春元樓的最上層,楊沂中坐在靠近窗口的位置,看著樓旁朱雀大街上逐漸遠去的太子儀仗,臉上泛起一絲玩味的笑容。


    春元樓作為建康城中數一數二的酒樓,原本應該人流如織,絡繹不絕才對,然而此時三層酒樓都已經被清場,數十甲士在周圍持兵刃肅立,將四周圍得水泄不通。


    原因很簡單,因為楊沂中要在此地宴請金國使節高忠建。


    在正式朝會之前與外國使臣先做一些交流,試探各自的底線實屬正常。


    但是一般來說,這種事情都會在都亭驛等地方商議。


    可誰讓這是建康,不是臨安,而都亭驛中還住著一頭猛虎呢?


    反正虞允文強烈反對將金國使臣送過去。


    也因此,楊沂中也隻能將他們安置在太府寺左近,就連談事的時候都得到酒樓來方能談的盡興。


    高忠建算是完顏雍的從龍功臣,他與完顏福壽和盧萬家奴二人在完顏雍最危險的時候不顧一切的前去支援,並立下了赫赫功勞,算是雪中送炭。


    這種人哪怕能力平庸,哪怕為了千金買馬骨,也得加官進爵。也因此,完顏雍在登基之後就任命高忠建為都元帥府右都監,讓他負責與宋國議和。

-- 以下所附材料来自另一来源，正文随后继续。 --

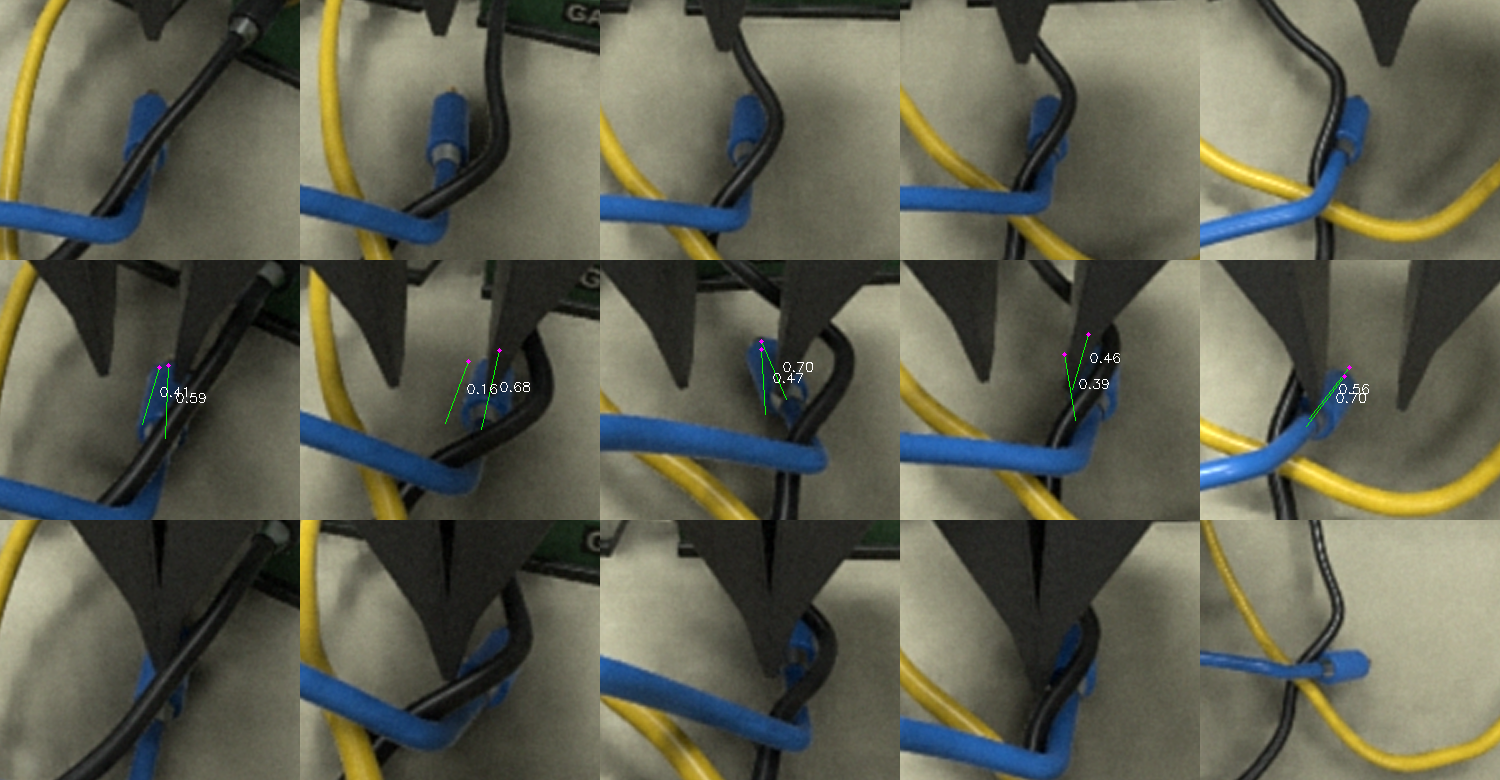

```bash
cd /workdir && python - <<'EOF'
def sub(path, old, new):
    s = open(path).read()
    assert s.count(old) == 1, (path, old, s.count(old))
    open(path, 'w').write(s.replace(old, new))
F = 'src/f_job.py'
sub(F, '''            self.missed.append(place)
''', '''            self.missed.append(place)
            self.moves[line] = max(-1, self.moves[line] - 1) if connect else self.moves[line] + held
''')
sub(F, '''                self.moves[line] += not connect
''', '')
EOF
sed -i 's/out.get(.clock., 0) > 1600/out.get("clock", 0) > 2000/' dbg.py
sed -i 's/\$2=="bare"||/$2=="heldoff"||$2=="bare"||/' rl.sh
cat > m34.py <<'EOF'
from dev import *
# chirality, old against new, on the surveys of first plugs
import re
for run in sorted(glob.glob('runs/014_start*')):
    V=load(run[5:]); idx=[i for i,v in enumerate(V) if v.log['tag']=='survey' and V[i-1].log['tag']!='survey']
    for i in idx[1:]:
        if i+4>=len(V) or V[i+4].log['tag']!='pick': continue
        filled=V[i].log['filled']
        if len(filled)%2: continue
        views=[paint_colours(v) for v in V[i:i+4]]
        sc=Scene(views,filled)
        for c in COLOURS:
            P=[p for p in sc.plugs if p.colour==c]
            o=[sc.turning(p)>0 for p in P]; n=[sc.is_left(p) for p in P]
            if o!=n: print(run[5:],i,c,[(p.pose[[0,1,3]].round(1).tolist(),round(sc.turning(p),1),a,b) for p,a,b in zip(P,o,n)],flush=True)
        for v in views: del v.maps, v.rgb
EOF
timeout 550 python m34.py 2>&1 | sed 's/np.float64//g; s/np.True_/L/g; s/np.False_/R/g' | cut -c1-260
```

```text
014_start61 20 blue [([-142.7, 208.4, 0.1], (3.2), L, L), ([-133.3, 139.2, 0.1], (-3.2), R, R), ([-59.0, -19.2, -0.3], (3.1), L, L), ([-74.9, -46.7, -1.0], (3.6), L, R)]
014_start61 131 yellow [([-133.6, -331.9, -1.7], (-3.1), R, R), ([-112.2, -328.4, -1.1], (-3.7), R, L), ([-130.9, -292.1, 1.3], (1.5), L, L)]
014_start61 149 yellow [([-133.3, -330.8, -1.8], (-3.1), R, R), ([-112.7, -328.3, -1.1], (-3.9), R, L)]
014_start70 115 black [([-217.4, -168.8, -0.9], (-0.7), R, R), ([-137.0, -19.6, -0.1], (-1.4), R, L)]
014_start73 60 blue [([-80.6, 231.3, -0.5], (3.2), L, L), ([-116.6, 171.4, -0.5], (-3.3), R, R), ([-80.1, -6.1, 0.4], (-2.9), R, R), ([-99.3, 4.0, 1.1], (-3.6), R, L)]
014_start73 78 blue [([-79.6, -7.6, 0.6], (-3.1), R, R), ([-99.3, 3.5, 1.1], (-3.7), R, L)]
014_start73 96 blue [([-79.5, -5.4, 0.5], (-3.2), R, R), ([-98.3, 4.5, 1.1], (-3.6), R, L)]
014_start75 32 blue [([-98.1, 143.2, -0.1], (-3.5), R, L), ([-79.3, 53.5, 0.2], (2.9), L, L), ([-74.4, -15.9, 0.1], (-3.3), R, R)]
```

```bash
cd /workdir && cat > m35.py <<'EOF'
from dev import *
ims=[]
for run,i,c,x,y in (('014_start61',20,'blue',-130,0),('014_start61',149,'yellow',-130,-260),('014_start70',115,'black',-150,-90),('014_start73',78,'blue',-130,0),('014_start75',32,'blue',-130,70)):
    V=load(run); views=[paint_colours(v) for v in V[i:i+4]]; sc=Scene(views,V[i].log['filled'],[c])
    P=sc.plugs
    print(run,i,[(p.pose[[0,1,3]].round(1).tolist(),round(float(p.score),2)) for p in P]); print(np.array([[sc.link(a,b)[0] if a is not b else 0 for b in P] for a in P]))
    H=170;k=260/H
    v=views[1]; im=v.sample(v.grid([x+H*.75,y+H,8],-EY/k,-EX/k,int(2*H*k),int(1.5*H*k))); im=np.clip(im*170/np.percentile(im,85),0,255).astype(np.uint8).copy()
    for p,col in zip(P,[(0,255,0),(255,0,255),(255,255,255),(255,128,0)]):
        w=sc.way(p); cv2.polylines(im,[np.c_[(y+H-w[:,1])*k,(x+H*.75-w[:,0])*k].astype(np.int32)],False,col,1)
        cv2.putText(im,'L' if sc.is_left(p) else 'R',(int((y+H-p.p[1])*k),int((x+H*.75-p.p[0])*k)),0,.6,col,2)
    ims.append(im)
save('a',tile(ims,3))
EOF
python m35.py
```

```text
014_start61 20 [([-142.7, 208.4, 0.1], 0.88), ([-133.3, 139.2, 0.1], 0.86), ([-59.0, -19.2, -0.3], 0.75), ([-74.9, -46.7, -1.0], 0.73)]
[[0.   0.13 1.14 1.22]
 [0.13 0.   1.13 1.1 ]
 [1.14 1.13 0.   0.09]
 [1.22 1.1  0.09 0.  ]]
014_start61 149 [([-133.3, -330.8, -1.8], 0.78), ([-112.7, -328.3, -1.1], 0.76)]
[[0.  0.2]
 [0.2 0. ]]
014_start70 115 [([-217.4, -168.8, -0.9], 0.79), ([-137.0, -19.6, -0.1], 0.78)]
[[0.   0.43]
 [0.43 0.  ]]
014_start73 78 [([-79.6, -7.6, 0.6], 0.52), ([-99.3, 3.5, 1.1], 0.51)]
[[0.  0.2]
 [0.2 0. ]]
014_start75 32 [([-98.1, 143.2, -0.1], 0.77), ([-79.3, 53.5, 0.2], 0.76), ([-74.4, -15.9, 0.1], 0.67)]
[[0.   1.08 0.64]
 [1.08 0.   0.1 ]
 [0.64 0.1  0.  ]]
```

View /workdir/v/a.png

    不要再打了,大家都已經快要累死了,消停一會兒吧。


    然而戰爭什麽時候開始是你說了算,什麽時候結束就不一定了。


    眼見楊沂中隻是看著窗外,良久不語,周圍的宋軍甲士又皆是肅殺,高忠建隻當這是給自己的下馬威,端起酒盞飲了兩杯之後,施施然的吃起飯菜來。


    “他姥姥的,還是你們宋國有花樣,俺在臨潢府天天喝羊奶,都快喝吐了。蒙兀人的手藝潮的很,桶子也不刷,羊奶膏又腥又臭,裏麵還有羊毛羊糞,吃的時候嘴裏一發苦就知道要壞菜。”


    高忠建一邊大嚼一邊說垃圾話,頗有一種大宋不想議和,我大金也不所謂的態度。


    楊沂中終於將目光從太子旌旗上移了迴來,同樣漫不經心的說道:“如此說來,高將軍喜歡喝羊奶了?既如此,阿旺,且取一桶羊奶來。”


    春元樓畢竟是建康城中數一數二的酒樓,類似鮮羊奶之類的東西雖然不多,但一桶還是能湊出來的,不多時,甲士就拎著一大桶羊奶來到了高忠建身前。


    楊沂中揚了揚下巴說道:“喝光了,咱們繼續談。沒喝完,我安排你去住都亭驛,聽說那裏有隻山東來的老虎,曾經將金主都叼來了,到時候讓他與你親近一下。”


    高忠建死死盯著楊沂中,他自然是聽過劉淮的名聲的,甚至在劉淮還沒有南下兩淮參戰的時候,他高忠建就知道山東有隻飛虎了。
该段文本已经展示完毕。